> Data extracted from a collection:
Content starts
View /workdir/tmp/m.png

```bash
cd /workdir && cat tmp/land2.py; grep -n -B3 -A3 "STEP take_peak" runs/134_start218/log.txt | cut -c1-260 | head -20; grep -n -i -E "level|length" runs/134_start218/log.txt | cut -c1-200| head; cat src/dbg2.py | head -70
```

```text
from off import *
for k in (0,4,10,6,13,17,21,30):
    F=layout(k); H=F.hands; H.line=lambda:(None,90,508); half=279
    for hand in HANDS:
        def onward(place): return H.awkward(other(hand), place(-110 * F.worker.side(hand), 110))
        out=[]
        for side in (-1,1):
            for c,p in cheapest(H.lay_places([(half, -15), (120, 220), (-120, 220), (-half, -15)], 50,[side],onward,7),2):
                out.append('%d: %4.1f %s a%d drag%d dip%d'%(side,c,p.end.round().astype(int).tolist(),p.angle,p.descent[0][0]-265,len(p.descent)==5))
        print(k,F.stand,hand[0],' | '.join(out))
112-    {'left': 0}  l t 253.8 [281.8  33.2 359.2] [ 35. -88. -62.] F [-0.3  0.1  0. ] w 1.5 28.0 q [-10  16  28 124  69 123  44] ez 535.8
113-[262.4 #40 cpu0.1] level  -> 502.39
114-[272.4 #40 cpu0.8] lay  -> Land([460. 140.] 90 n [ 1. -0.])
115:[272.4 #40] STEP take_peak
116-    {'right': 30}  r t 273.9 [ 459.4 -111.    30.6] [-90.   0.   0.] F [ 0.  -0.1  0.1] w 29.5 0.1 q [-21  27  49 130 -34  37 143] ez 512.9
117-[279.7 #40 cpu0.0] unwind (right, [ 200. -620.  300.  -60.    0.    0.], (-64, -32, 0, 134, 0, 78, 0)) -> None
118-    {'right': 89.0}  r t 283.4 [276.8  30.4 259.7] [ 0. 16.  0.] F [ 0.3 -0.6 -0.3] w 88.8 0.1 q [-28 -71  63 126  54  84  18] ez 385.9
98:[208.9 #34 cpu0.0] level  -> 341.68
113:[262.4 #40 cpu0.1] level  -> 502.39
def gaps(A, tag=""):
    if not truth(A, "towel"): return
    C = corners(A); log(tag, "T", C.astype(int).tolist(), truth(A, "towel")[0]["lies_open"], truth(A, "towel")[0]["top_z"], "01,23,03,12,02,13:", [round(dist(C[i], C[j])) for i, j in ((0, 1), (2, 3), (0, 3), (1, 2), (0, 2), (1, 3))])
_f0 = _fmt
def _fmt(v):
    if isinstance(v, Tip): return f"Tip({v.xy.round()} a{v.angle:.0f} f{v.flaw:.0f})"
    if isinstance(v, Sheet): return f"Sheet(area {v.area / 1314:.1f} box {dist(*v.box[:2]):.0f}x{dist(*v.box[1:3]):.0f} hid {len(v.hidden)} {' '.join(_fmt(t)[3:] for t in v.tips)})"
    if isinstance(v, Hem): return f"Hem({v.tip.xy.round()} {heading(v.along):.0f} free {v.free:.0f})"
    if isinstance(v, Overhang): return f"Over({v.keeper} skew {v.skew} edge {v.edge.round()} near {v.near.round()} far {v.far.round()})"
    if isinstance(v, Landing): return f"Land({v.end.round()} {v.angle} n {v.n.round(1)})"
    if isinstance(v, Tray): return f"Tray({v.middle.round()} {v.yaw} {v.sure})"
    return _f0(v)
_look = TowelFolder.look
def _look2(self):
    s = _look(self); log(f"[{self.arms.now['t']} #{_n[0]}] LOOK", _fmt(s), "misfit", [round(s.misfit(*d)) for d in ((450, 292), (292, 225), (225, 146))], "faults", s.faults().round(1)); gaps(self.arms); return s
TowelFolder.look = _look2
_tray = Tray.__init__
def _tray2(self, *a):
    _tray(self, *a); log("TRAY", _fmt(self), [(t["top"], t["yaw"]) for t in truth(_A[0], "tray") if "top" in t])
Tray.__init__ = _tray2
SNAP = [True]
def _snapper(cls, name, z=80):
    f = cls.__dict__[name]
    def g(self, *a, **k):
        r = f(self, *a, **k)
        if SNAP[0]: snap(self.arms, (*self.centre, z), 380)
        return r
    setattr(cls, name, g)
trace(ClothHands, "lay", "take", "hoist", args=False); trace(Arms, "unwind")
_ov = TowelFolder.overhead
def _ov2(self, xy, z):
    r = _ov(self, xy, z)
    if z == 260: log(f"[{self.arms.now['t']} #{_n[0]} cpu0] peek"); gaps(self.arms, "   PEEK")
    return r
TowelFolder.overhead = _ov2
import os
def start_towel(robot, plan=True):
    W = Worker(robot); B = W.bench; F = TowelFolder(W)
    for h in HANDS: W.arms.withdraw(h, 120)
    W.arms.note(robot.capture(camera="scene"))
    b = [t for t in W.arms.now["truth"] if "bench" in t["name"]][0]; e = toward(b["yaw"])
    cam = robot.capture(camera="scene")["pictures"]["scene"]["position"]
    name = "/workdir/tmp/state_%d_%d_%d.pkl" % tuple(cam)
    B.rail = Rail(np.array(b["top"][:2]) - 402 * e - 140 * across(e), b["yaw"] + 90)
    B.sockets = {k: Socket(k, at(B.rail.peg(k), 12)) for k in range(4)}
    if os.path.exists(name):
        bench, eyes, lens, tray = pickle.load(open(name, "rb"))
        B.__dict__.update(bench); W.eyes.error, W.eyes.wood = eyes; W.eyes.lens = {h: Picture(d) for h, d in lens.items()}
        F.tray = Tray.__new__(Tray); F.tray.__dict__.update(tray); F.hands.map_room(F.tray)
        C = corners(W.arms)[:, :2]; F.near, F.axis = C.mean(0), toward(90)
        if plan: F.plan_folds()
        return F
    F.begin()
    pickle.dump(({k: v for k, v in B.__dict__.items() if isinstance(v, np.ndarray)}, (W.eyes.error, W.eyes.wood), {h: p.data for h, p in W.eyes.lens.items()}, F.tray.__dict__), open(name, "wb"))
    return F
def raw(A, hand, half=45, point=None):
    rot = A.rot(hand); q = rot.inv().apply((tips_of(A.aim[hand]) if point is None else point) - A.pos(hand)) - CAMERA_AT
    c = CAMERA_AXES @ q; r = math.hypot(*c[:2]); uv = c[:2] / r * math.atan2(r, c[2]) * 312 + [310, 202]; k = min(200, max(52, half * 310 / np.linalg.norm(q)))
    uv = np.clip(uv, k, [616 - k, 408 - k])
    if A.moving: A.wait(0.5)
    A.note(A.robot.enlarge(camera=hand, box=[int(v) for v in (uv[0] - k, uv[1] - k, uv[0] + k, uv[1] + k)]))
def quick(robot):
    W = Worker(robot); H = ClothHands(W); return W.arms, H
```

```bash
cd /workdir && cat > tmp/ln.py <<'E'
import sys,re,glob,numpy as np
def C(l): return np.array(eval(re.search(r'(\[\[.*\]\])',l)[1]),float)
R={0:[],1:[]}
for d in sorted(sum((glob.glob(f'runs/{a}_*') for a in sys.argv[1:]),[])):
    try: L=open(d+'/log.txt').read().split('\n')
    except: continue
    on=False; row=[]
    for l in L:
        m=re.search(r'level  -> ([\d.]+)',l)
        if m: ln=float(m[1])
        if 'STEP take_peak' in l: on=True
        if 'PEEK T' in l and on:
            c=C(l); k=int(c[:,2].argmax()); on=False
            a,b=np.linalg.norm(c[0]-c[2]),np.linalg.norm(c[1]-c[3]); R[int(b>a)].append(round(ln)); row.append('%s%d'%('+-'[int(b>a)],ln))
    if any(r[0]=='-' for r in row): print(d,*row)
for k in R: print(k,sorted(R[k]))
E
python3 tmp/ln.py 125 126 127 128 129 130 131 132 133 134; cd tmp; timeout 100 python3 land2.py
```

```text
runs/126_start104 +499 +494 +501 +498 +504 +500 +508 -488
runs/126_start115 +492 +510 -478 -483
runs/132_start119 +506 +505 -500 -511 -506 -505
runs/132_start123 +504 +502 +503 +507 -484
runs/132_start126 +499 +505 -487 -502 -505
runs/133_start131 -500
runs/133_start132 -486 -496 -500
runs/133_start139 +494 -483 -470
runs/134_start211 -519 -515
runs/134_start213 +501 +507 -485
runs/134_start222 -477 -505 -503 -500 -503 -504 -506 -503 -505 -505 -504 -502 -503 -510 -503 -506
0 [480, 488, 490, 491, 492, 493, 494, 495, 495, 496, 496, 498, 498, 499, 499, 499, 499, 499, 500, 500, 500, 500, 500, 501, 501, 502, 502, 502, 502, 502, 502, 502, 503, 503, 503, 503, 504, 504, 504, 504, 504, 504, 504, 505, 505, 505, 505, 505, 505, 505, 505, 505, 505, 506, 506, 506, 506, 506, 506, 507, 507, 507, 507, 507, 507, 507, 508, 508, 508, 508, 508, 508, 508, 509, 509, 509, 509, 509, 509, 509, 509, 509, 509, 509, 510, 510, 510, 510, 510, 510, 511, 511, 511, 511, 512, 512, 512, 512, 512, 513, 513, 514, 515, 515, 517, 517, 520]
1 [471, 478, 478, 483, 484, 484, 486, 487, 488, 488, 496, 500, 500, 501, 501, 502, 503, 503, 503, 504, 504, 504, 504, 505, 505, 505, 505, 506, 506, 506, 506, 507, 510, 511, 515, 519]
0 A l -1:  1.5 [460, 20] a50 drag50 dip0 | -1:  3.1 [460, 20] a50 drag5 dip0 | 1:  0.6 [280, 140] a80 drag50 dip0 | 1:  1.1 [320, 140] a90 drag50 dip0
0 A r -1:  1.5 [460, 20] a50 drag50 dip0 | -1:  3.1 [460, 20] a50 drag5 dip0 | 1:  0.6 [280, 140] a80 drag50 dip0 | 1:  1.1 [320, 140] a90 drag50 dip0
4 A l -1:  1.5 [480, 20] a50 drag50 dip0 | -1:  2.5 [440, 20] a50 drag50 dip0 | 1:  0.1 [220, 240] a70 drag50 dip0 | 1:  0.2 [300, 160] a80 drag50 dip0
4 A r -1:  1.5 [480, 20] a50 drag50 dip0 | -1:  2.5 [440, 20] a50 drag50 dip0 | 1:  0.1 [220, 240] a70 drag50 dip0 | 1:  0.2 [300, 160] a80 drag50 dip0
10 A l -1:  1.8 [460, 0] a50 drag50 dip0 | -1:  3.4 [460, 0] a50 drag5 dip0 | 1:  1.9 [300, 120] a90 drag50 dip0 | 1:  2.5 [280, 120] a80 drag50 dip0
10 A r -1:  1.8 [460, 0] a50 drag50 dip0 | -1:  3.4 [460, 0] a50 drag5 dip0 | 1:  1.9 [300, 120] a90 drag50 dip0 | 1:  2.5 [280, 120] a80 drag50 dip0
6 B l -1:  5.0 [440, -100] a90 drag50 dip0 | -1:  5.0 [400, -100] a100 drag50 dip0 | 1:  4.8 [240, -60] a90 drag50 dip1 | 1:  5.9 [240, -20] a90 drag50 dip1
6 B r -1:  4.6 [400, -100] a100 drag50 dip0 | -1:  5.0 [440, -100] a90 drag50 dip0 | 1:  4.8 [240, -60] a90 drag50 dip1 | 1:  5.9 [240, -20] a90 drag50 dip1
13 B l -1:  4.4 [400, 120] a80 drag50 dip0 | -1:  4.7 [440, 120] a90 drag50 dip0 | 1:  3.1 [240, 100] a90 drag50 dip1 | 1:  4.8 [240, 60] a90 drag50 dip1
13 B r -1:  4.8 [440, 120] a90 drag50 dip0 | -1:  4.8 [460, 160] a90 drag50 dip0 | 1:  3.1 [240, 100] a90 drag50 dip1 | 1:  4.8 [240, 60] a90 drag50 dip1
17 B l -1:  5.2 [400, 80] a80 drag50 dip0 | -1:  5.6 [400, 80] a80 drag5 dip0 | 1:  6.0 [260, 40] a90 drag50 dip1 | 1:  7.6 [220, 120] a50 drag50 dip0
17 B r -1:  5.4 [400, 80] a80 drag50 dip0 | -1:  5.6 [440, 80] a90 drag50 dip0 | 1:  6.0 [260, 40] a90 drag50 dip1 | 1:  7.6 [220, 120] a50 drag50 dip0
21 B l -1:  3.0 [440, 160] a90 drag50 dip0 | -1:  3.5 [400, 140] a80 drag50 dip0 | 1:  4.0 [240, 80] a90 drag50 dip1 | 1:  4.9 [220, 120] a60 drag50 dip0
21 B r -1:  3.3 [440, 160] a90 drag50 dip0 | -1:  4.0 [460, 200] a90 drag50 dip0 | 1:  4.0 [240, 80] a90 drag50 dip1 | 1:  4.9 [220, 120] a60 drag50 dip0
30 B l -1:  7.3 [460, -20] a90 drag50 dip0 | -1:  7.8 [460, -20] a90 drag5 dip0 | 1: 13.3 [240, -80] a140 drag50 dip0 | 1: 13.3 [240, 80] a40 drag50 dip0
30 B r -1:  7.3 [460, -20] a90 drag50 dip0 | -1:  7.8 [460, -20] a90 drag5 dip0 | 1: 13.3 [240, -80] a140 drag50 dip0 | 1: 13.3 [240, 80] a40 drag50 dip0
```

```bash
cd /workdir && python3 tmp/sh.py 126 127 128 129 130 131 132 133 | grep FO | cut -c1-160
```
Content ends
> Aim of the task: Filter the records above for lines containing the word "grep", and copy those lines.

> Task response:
cd /workdir && cat tmp/land2.py; grep -n -B3 -A3 "STEP take_peak" runs/134_start218/log.txt | cut -c1-260 | head -20; grep -n -i -E "level|length" runs/134_start218/log.txt | cut -c1-200| head; cat src/dbg2.py | head -70
cd /workdir && python3 tmp/sh.py 126 127 128 129 130 131 132 133 | grep FO | cut -c1-160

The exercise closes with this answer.